I know dragging your feet because I don't want to report the first story which is that Queen Elizabeth is under medical supervision as doctors are concerned for her health the palace says queen Elizabeth's health is causing concern for her doctors Buckingham Palace said in a statement on Thursday quote following further evaluation this morning the queen's doctors are concerned for her majesty's health and have recommended she remain under medical supervision the queen remains comfortable and at balmoral

their royal highnesses the prince of wales and the duchess of cornwall have traveled to balmoral Buckingham Palace said, adding that Prince William is also making his way to Balmoral from his home in Windsor.

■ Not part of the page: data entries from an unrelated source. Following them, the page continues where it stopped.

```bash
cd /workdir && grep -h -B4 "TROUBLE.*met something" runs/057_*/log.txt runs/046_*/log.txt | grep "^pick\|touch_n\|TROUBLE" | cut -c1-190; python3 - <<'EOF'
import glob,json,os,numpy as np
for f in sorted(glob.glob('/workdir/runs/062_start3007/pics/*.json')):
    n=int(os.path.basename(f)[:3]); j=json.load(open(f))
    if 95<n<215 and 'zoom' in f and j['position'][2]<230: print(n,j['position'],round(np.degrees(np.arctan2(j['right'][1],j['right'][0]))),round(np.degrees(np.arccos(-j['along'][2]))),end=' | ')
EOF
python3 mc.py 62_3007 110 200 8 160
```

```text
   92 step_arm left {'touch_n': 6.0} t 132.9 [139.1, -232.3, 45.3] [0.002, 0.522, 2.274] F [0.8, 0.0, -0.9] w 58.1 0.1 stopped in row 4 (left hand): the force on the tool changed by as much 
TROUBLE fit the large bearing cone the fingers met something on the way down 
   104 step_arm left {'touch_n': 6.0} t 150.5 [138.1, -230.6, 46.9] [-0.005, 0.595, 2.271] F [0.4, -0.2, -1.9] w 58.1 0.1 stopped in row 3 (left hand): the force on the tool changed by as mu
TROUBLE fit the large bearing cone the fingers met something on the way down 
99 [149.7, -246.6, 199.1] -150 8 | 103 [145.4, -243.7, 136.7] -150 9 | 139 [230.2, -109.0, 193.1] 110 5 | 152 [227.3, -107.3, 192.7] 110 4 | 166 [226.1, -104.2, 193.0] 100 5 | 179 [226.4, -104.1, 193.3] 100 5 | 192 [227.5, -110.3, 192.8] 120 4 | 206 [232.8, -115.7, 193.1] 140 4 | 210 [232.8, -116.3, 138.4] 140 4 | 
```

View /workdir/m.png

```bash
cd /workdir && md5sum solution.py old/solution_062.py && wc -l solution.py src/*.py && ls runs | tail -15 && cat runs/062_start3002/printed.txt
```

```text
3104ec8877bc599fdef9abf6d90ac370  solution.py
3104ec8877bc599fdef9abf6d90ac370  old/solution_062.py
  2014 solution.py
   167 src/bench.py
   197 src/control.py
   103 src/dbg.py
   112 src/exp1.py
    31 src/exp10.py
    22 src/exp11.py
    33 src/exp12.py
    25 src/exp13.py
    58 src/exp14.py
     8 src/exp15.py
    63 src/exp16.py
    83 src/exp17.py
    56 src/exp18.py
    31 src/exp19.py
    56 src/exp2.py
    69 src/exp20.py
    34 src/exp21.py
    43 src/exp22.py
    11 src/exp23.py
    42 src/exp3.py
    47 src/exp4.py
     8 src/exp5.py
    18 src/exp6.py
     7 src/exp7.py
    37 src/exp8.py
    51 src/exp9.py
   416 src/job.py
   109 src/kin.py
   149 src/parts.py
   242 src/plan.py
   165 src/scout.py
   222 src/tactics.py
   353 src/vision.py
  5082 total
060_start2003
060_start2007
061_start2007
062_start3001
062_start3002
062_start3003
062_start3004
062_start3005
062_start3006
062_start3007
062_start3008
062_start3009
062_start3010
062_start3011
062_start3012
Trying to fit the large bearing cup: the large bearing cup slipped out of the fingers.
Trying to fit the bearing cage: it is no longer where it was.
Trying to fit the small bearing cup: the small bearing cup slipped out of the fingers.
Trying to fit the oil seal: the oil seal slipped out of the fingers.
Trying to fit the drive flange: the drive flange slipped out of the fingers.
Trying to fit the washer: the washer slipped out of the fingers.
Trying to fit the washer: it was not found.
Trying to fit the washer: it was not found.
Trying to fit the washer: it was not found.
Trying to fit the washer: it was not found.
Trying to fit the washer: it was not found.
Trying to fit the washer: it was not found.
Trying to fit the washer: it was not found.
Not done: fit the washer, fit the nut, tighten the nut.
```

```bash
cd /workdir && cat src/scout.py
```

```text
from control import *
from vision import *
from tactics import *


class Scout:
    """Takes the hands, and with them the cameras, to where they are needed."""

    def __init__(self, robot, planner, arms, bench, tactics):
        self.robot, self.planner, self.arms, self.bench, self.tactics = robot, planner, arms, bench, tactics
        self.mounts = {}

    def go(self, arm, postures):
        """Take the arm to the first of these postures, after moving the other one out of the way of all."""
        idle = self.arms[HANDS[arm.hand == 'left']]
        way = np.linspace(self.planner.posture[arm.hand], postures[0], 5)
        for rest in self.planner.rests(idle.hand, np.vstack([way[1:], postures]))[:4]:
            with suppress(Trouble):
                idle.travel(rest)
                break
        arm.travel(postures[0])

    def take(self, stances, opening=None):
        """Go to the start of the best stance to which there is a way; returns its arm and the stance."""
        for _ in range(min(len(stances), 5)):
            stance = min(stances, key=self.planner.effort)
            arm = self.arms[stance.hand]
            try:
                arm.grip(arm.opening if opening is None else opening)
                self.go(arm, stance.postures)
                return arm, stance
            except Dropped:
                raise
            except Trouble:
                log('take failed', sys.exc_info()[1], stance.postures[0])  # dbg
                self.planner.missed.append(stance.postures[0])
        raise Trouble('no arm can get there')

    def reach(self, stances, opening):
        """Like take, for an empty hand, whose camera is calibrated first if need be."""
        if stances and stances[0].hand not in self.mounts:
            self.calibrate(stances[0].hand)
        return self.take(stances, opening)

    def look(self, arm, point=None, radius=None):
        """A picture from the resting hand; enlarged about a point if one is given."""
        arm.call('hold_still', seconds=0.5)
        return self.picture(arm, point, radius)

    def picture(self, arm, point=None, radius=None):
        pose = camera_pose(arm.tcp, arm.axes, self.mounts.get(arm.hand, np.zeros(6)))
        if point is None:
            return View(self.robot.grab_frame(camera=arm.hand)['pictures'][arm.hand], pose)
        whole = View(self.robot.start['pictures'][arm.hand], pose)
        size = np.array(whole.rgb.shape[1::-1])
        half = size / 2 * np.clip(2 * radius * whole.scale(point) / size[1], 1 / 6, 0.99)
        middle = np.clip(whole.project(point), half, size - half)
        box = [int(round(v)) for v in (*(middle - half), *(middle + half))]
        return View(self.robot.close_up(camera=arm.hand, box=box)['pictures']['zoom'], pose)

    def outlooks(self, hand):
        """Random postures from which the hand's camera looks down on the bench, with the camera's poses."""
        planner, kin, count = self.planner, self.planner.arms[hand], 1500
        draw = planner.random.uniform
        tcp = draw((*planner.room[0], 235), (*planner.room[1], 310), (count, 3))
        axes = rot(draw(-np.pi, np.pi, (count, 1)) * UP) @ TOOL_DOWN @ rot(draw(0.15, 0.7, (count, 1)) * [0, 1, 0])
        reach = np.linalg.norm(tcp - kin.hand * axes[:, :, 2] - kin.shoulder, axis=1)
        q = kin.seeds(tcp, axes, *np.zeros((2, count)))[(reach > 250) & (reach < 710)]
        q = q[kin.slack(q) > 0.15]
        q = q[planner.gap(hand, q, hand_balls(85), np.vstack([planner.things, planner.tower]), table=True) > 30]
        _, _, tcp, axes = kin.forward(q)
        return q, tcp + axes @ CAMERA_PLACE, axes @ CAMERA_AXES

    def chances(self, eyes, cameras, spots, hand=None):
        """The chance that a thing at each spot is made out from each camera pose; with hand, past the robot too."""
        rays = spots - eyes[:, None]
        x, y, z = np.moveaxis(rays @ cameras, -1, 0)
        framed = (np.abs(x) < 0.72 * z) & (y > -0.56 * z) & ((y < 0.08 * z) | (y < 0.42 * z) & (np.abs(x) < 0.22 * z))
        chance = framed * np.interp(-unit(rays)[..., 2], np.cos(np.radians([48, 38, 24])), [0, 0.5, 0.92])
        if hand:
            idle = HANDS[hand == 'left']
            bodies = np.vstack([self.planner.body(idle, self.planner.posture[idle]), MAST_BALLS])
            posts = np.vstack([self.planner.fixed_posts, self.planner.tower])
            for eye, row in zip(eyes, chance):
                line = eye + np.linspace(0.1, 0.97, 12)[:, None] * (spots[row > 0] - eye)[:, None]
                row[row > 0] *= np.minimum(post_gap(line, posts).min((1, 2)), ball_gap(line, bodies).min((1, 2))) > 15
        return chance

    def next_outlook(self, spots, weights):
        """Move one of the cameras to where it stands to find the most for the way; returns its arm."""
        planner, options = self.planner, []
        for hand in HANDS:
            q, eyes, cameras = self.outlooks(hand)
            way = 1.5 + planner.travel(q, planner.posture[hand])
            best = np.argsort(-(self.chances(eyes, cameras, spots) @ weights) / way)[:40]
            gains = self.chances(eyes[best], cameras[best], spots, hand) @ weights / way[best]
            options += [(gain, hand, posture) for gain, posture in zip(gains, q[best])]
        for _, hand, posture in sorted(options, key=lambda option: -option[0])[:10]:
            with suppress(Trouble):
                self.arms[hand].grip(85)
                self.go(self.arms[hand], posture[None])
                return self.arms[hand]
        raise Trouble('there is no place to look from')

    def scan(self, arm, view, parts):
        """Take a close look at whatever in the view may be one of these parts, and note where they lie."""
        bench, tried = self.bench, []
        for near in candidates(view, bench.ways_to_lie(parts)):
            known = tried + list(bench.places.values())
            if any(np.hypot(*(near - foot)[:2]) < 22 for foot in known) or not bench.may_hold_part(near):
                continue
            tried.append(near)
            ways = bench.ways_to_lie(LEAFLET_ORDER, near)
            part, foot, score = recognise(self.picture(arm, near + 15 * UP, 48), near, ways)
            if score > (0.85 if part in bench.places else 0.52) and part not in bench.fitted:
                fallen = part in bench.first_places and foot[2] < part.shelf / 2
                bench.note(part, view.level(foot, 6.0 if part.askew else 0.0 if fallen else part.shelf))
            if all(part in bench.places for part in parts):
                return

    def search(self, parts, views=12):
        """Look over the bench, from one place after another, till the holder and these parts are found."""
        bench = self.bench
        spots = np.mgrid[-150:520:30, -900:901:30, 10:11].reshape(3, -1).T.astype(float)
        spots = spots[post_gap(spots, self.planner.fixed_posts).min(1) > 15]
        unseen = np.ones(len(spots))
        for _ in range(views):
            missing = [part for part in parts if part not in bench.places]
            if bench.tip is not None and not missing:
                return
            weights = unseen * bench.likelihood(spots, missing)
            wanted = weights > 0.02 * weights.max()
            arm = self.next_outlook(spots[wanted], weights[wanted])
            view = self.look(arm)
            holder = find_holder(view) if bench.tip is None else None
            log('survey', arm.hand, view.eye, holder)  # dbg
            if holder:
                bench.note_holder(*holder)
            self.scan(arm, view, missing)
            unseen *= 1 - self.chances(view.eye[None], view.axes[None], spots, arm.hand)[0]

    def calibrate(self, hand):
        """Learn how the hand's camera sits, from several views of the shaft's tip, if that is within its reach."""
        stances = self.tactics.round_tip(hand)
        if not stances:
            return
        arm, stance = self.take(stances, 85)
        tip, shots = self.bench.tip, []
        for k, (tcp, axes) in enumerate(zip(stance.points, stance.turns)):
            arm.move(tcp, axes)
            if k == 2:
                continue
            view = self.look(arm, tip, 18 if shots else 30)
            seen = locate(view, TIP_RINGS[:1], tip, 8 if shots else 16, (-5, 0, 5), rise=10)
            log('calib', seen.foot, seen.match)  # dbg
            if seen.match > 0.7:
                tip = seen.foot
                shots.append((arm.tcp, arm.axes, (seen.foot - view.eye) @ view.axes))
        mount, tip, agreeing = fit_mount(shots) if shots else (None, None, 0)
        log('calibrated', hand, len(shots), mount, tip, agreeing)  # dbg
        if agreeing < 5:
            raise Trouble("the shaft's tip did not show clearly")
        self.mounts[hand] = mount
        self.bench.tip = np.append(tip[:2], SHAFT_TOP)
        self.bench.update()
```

So all of the Queen's kids are going to be with her.

William is on his way.

Kate and her family, the kids just started, grandkids just started school yesterday, so she's not going yet, which I feel like if it was really

like

the end, they would be there.

That's true.

So that gives me a little hope.

I know Megan and Harry were also in the UK, and they canceled something that they had in their going to to bow moral to be with the queen.

So, you know, as a rational human being, I think we all need to just like, you know,

come to grips with the fact that like sooner or later there will be a time where the queen is no longer with us.

Yes.

And every time we get one of these little health scares, you know, that impending doom just gets closer and closer.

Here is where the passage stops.